En bref
- Universal n’a pas annoncé Jurassic World 5
- Rebirth a pourtant très bien marché
- La suite dépend d’une idée vraiment neuve
Près de 799 millions d’euros récoltés dans le monde, pour un budget d’environ 166 millions d’euros (180 millions de dollars). Et malgré ça, toujours rien d’officiel pour Jurassic World 5. Le contraste surprend, surtout pour une saga aussi précieuse pour Universal.
Un carton sans feu vert officiel
Trois ans après la fin du cycle mené par Chris Pratt et Bryce Dallas Howard, Jurassic World Rebirth aurait pu servir de rampe de lancement évidente. À la place, le studio garde le silence. Aucune annonce, aucun calendrier confirmé, alors que des rumeurs évoquaient déjà des retours possibles de Scarlett Johansson, Mahershala Ali ou Jonathan Bailey.

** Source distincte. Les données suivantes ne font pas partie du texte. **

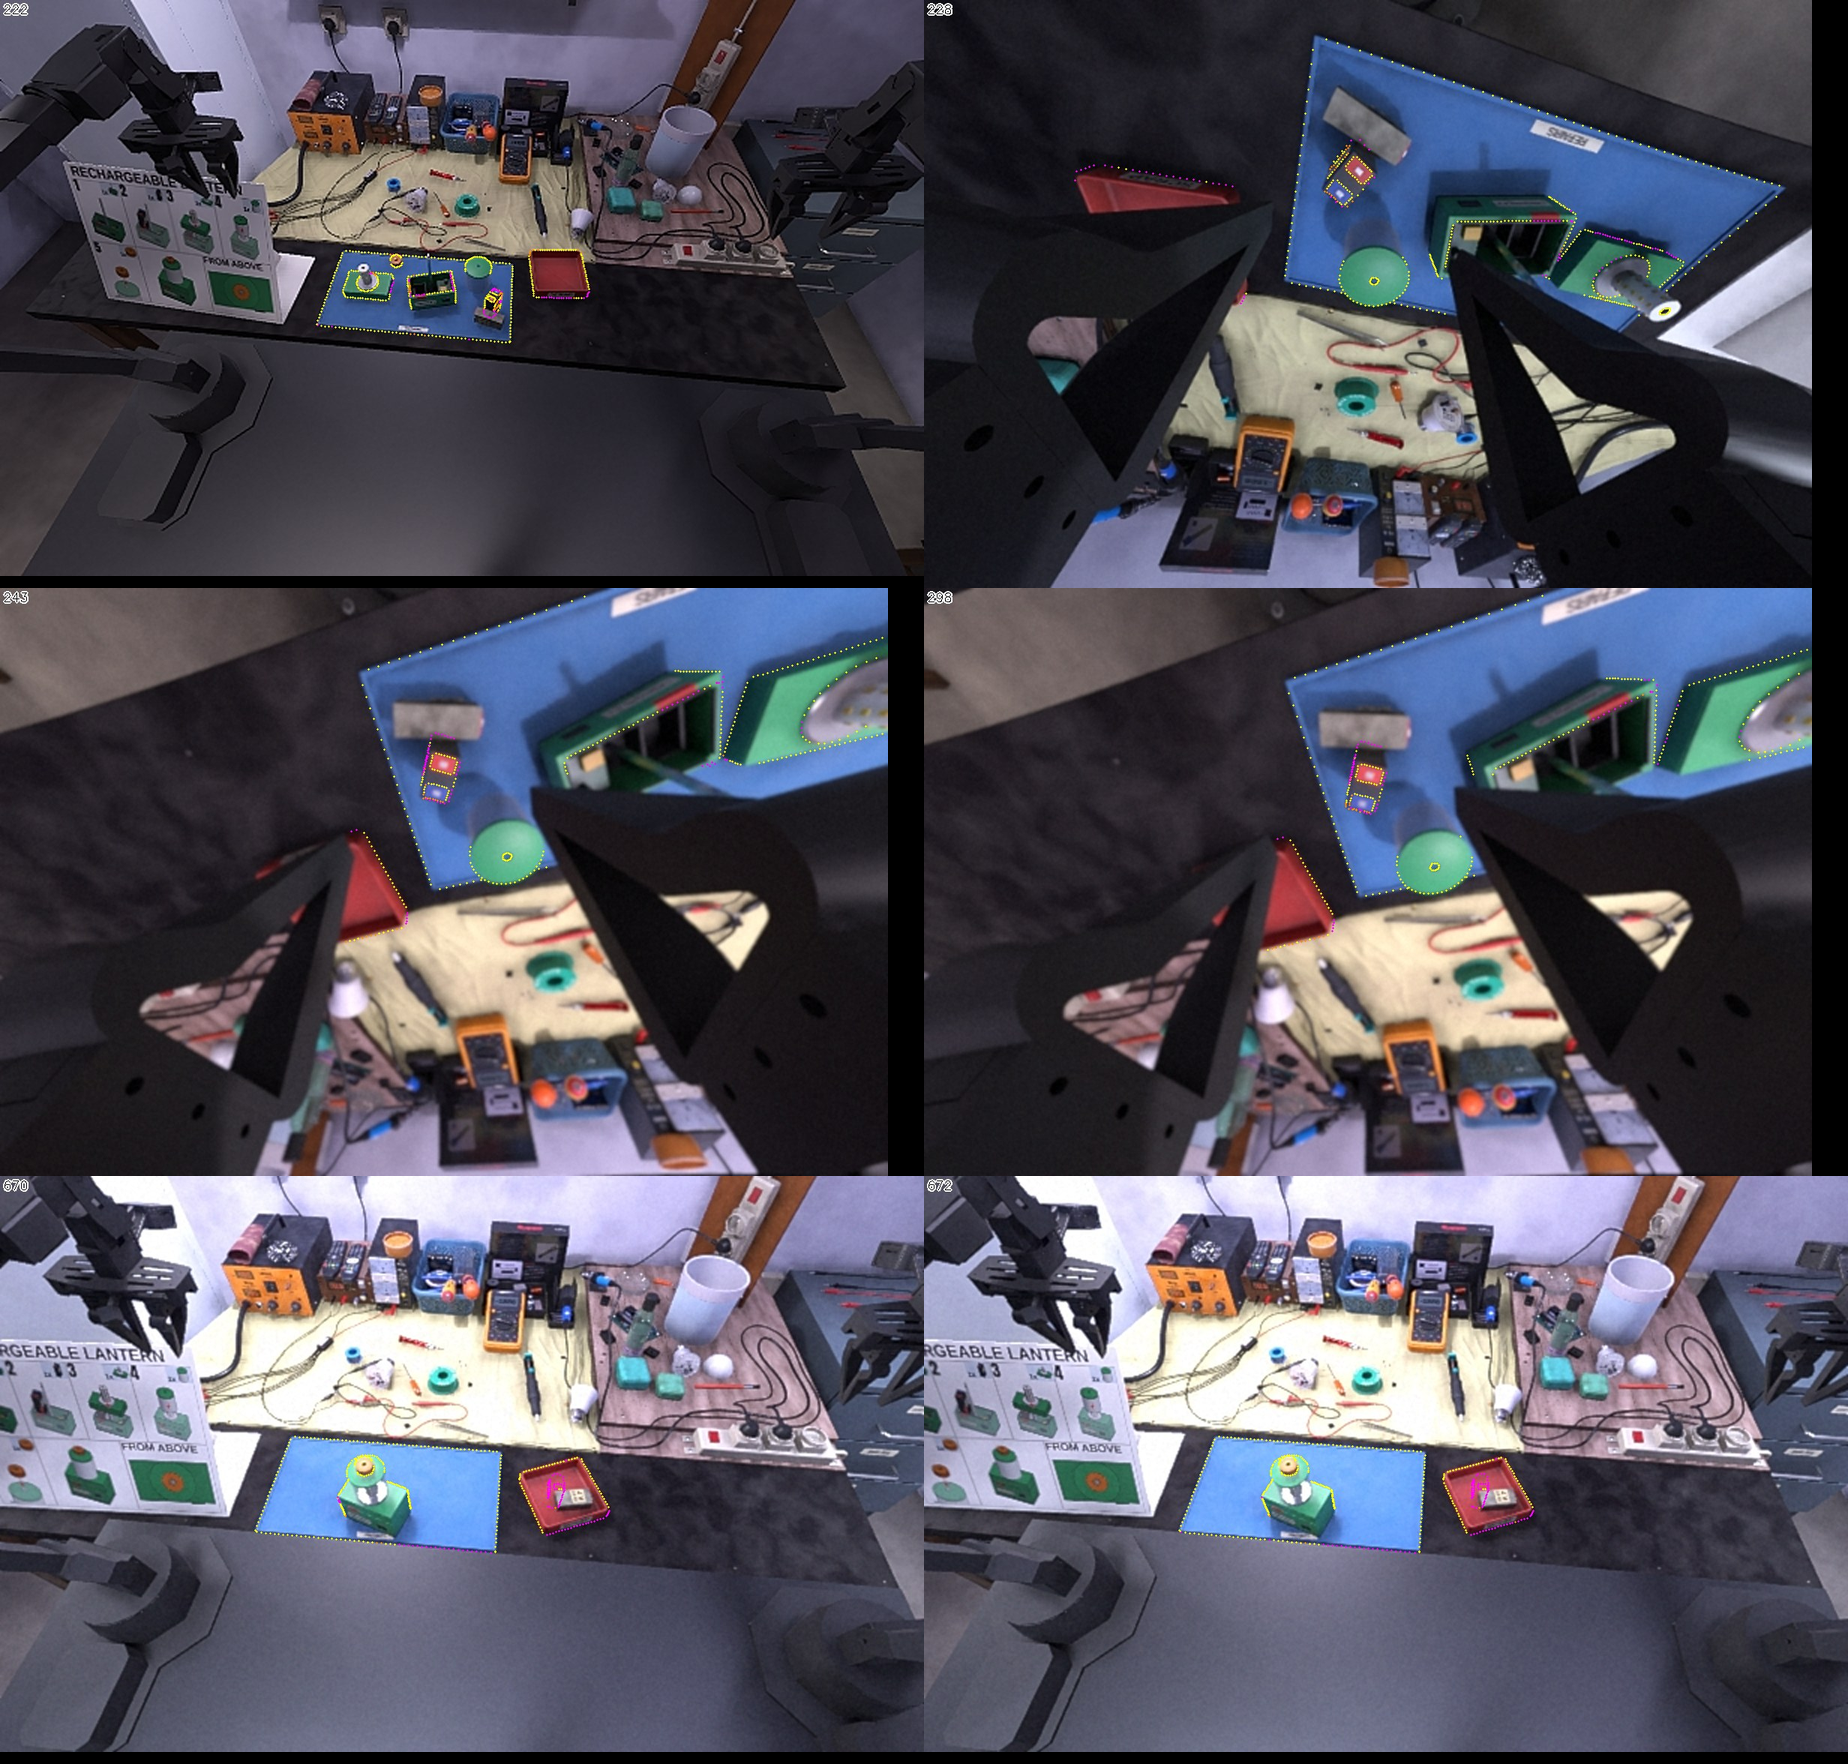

Ce mutisme est d’autant plus notable que le film a trouvé son public. La presse a été tiède, avec 50 % sur Rotten Tomatoes, mais le public a répondu présent, 70 % d’avis favorables et un B au CinemaScore. En gros, les critiques n’ont pas adoré, mais les spectateurs ont suivi, et c’est ce qui compte pour une franchise de cette taille.
Le vrai problème n’est plus l’argent
Ce qui bloque n’a donc pas grand-chose à voir avec la rentabilité. Le sujet, c’est plutôt l’histoire. Après l’île secrète, après la piste des dinosaures dans le monde moderne, la saga arrive à un point où refaire la même chose serait une mauvaise idée. Et là, Universal semble prendre son temps, ce qui n’est pas absurde.
Le titre supposé Jurassic World: Liberation a d’ailleurs été rapidement démenti. Bon signe, quand même. Pendant des années, la franchise a souvent donné l’impression d’annoncer la suite avant même d’avoir totalement réglé le film précédent. Cette fois, la prudence peut éviter une suite automatique sans vraie direction.
Une piste existe déjà dans Rebirth, avec les échantillons sanguins récupérés par le nouveau trio. Pas encore une promesse, mais au moins un point de départ possible pour autre chose qu’un simple retour au parc.
2028 reste plausible, mais rien n’est verrouillé
Si Universal conserve son rythme de trois ans entre deux volets, une sortie à l’été 2028 tient la route. Encore faut-il lancer la machine assez vite, comme ce fut le cas pour Rebirth.
Reste une inconnue importante, le retour ou non de Gareth Edwards derrière la caméra. Même flou pour le casting récent. La logique pousserait à retrouver cette équipe, mais pour l’instant, ce n’est qu’une hypothèse.
Une saga encore portée par ses grandes scènes
Ce qui sauve encore la série, c’est sa capacité à livrer de vraies images de blockbuster. Le T. rex sur un navire, l’apparition du Titanosaure, ce genre de séquences suffit à rappeler pourquoi le public reste attaché à Jurassic World malgré les défauts d’écriture et la tentation des hybrides exotiques.
Résultat, la suite semble probable. Mais pour une fois, elle ne devra pas seulement exister. Elle devra justifier son existence.
Vos questions, nos réponses
Pourquoi le score critique n’a-t-il pas empêché le succès de Rebirth ?
Parce qu’une franchise comme Jurassic World ne repose pas uniquement sur l’accueil de la presse. Le bouche-à-oreille du public, la puissance de la marque et l’attrait du spectacle pèsent souvent plus lourd, surtout à l’échelle mondiale.
Le budget plus bas change-t-il vraiment la donne ?
Oui. Un film qui coûte moins cher a besoin d’un seuil de rentabilité moins élevé. Ici, le fait que Rebirth n’atteigne pas le milliard pèse moins que sur les précédents épisodes, justement parce que la dépense initiale était plus contenue.
Que signifie le B au CinemaScore ?
Le CinemaScore mesure la réaction du public à chaud, à la sortie des séances. Un B n’est pas un triomphe absolu, mais cela reste une note solide pour un blockbuster, surtout combinée à un bon score public ailleurs.
Pourquoi l’idée d’une nouvelle intrigue est-elle si importante ?
Parce qu’une saga peut survivre à des critiques moyennes, mais beaucoup moins facilement à une impression de répétition. Si Universal veut relancer durablement la machine, il faut autre chose qu’un décor familier avec quelques dinos en plus.